Alectinib Potential First-Line Treatment for NSCLC Associated with ALK Mutation

August 2016 Vol 9, Special Issue: Payers' Perspectives in Oncology - Lung Cancer
Wayne Kuznar

 

New data from an interim analysis of the head-to-head, open-­label, phase 3, Japanese study J-ALEX show that alectinib (Alecensa) significantly improved progression-free survival (PFS) compared with crizotinib (Xalkori) in the frontline setting, said Hiroshi Nokihara, MD, PhD, of the National Cancer Center Hospital, Tokyo, Japan.

“Based on these results, we believe that alectinib is the new standard first-line therapy for ALK-positive NSCLC,” Dr Nokihara said at ASCO 2016.

Alectinib, an oral anaplastic lymphoma kinase (ALK) inhibitor, was approved in December 2015 for advanced, ALK-positive non–small-cell lung cancer (NSCLC) that progressed after crizotinib therapy.

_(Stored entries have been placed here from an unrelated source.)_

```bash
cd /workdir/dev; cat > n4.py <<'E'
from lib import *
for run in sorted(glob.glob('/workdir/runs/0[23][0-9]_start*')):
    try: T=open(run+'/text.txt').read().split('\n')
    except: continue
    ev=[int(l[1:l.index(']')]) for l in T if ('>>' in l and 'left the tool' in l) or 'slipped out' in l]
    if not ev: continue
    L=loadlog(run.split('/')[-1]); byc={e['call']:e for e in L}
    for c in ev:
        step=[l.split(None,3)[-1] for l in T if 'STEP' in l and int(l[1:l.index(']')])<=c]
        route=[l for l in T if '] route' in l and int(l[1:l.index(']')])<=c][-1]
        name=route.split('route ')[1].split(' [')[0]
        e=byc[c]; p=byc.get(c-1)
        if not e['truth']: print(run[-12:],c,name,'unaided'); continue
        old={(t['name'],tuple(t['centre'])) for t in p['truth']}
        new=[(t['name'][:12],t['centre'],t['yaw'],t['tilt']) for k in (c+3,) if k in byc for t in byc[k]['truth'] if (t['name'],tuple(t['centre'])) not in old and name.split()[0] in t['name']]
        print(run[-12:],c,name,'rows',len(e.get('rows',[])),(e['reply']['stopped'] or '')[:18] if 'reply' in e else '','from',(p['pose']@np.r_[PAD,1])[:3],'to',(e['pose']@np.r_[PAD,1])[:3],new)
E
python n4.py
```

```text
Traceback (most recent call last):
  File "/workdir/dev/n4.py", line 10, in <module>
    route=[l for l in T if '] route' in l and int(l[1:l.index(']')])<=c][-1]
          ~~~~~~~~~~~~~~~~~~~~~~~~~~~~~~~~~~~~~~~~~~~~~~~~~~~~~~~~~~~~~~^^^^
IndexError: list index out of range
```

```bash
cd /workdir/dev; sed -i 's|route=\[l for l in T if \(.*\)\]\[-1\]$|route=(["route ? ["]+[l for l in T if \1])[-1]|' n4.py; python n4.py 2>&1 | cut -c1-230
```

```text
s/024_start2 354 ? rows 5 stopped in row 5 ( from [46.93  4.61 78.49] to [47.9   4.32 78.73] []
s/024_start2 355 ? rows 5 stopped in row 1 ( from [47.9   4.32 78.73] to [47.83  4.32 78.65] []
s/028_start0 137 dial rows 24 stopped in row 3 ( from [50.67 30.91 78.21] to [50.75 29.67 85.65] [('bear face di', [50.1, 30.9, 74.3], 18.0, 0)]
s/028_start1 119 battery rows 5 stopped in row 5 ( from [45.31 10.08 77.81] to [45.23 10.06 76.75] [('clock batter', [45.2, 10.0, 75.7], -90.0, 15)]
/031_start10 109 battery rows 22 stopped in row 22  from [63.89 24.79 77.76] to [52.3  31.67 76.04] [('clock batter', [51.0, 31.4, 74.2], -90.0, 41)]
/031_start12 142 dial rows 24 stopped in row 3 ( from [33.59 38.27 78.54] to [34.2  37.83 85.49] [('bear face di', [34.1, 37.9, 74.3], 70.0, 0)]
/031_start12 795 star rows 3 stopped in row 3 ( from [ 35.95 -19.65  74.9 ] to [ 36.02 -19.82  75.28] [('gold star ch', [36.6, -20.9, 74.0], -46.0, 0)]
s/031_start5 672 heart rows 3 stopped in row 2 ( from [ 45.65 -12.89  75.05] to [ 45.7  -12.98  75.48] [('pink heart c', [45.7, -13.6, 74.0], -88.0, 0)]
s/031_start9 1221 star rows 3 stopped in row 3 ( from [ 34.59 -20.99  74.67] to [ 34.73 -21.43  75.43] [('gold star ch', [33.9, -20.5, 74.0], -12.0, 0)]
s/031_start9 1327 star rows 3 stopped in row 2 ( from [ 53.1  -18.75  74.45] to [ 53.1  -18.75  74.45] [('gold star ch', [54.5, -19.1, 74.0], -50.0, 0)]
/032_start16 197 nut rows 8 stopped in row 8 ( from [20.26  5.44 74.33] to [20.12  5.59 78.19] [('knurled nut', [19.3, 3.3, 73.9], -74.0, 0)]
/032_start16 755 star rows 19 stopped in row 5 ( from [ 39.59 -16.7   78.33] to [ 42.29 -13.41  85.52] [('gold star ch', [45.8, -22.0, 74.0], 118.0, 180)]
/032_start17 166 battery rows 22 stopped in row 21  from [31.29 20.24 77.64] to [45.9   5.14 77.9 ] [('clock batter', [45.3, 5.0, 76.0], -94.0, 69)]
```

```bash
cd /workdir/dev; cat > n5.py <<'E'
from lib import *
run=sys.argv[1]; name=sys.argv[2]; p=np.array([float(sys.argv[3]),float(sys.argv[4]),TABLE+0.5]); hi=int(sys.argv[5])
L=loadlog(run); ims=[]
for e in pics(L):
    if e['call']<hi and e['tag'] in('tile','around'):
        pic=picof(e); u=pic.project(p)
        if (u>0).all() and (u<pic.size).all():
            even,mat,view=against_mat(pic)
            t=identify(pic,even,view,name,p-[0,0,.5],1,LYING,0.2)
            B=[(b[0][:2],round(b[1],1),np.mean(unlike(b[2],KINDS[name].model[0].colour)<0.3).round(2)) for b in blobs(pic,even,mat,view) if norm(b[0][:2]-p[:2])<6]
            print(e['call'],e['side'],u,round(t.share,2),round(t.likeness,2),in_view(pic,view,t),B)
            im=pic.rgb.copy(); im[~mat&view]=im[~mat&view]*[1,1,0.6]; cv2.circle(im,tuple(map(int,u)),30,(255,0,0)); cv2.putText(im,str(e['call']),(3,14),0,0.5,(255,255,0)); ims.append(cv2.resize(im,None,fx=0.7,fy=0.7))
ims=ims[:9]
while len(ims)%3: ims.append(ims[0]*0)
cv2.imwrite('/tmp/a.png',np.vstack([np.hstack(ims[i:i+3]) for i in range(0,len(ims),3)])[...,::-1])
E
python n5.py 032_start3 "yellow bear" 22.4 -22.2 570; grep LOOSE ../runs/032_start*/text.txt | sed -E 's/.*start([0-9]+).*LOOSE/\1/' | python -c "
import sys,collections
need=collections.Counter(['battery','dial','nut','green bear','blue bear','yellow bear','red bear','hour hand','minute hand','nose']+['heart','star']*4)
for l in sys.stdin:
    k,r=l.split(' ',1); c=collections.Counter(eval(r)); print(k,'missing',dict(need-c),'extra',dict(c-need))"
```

Overall, 207 Japanese patients with advanced or recurrent NSCLC and ALK mutation who had never received an ALK inhibitor were randomized to alectinib 300 mg twice daily or to crizotinib 250 mg twice daily, with a follow-up of 12 months in the alectinib group and 12.2 months in the crizotinib group. Treatment continued until disease progression or unacceptable toxicity. The primary end point was median PFS.

At baseline, 27.9% of patients in the crizotinib group had brain metastases compared with 13.6% in the alectinib group; other baseline characteristics were similar between the 2 groups. Although the study investigated the optimal first-line therapy for patients with NSCLC and ALK mutation, approximately 33% of patients in each group had received 1 line of chemotherapy.

Alectinib Outperforms Crizotinib in the First-Line Setting

The investigator-assessed overall response rate (ORR) was 85.4% in the alectinib group compared with 70.2% in the crizotinib group. When assessed by an independent review, the ORR was 91.6% in the alectinib group versus 78.9% in the crizotinib group.

The median PFS was significantly superior with alectinib versus crizotinib: at the time of data analysis, the median PFS had not been reached in the alectinib group, but the lower 95% confidence interval was 20.3 months. The median PFS with crizotinib was 10.2 months, with a hazard ratio (HR) of 0.34 (P <.001) in favor of alectinib.

In the subgroup of patients with brain metastases at baseline, the HR for PFS was 0.08 with alectinib versus crizotinib.

In addition to a superior PFS, 26.2% of patients in the alectinib group had grade 3 or 4 adverse events versus 51.9% in the crizotinib group, and 8.7% of patients discontinued the study because of adverse events in the alectinib group versus 20.2% in the crizotinib group. Furthermore, treatment interruption because of adverse events was less common with alectinib (29.1%) than with crizotinib (74.0%).

The only adverse event reported in >30% of patients in the alectinib group was constipation; nausea, diarrhea, vomiting, visual disturbance, dysgeusia, constipation, elevation in alanine aminotransferase (ALT) levels, and elevation in aspartate aminotransferase levels each occurred in >30% of patients.

Overall, 8 patients in each treatment group withdrew from the study because of interstitial lung disease. In the crizotinib group, 5 patients discontinued treatment because of impaired hepatic function, and 4 patients discontinued treatment after an increase in ALT levels.

Addressing whether alectinib therapy should now be considered the new frontline standard in ALK-positive NSCLC based on the J-ALEX study, discussant Shirish M. Gadgeel, MD, Leader of the Thoracic Oncology Multidisciplinary Team, Karmanos Cancer Center, Detroit, MI, gave a cautious “yes.”

The superior efficacy and toxicity profile with alectinib are persuasive, said Dr Gadgeel, but “there’s clearly a note of caution in that these results are based on an interim analysis, though planned, and we still await the results of the global ALEX study.”